O livro de Caio Passos, fruto de exaustivas e pacientes pesquisas, é uma obra que engrandece Parnaíba. Como bem disse o jornalista e poeta Fonseca Mendes, “o livro em apreço não é apenas uma relação indicativa das ruas da cidade, dos seus nomes e de sua situação topográfica. Além disso, ele é uma coletânea das mais esmiuçadas pesquisas dos nomes e dos motivos desses nomes, de todas as ruas parnaibanas, incluindo numerosas biografias de vultos históricos da cidade, do Estado, do País e até da extensa lista dos santos da liturgia católica”. Acrescento: é um monumento de grande valor histórico, porque através dos nomes das ruas, bairros, praças e avenidas da cidade, na forma inteligente e segura por que são interpretados pelo autor, − traz à compreensão do leitor os acontecimentos políticos, econômicos, sociais e culturais que fizeram de Parnaíba uma cidade de passado heróico e de presente glorioso.
Coerente com este modo de pensar, entendo que na formação de opiniões sobre se é correto ou não o tributo que a sociedade presta a determinado ser humano falecido, através do uso de seu nome na identificação de uma coisa pública, − certamente os mortais haveremos de refletir sobre o fato de que a História é feita e documentada pela humanidade, constituída mais de mortos que de vivos.
Se História é o estado das conquistas do homem do passado e dos fatores que nelas exerceram influência, − não há por que se ter preconceito contra nome de pessoa em coisa pública. Desde que pessoa falecida, é claro, como reza a Constituição Federal, e que tenha efetivamente méritos que justifiquem a honraria.

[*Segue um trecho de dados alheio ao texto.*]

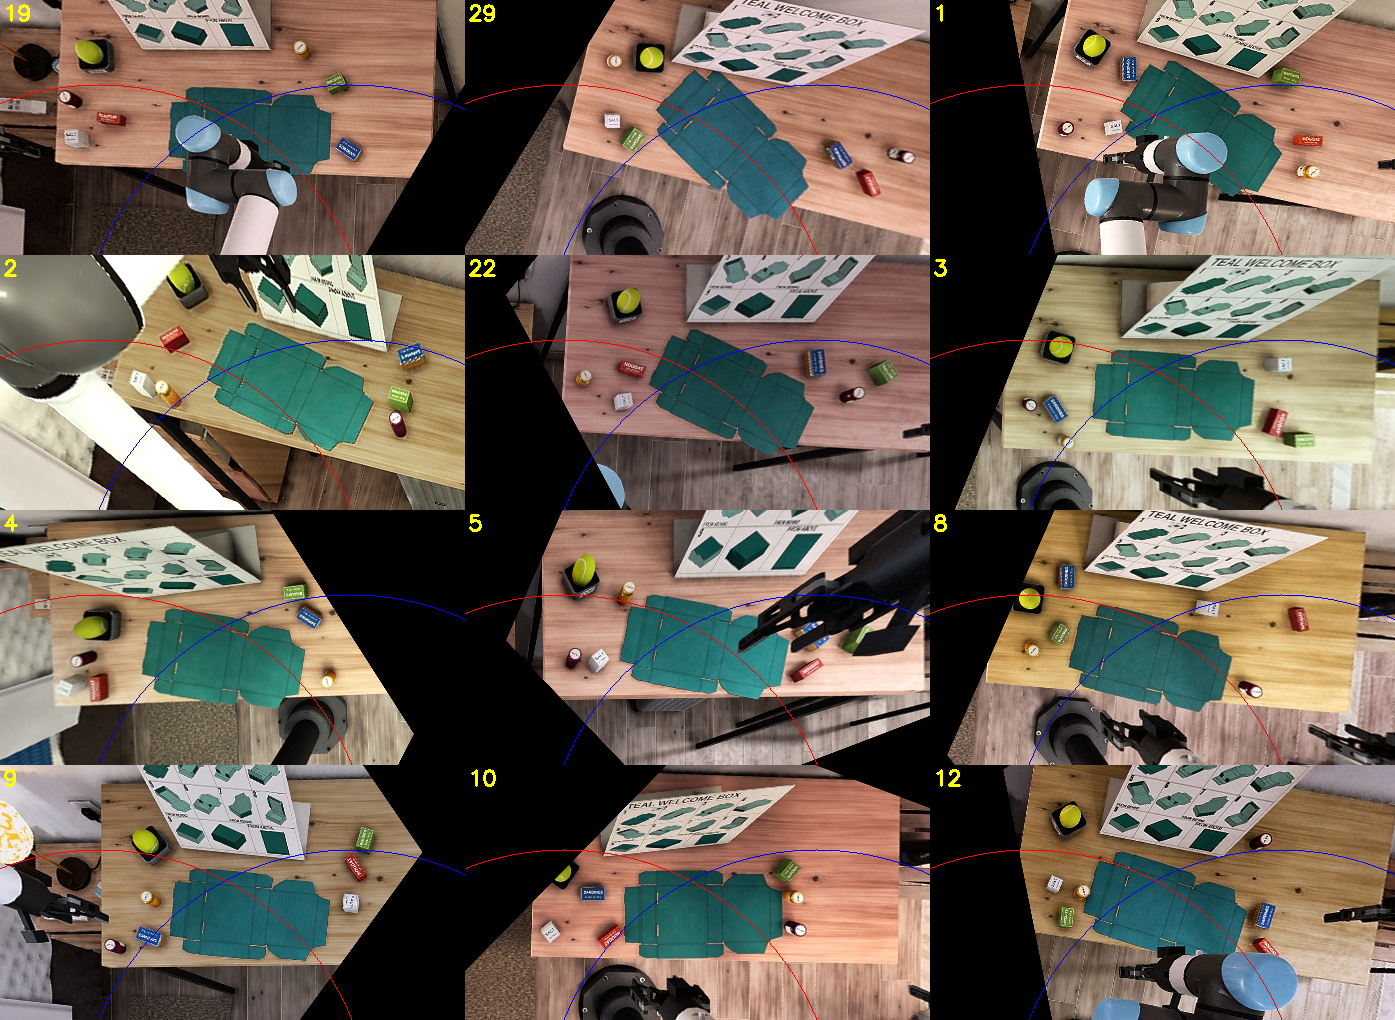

(*) Alcenor Candeira Filho é poeta, escritor, membro das Academias Parnaibana e Piauiense de Letras e secretário de educação do município de Parnaíba.

Um comentário:

Helcio Carvalho Mesquita de Araujo disse...

Depois de uma explicação poética e de muita propriedade, só resta agora pensar em como tornar a cidade de Luís Correia realmente um lugar atraente e seguro, digna a cidade, de ser considerada turística. Olhar para o passado dessa maneira (mudando nome, datas...) é perder tempo.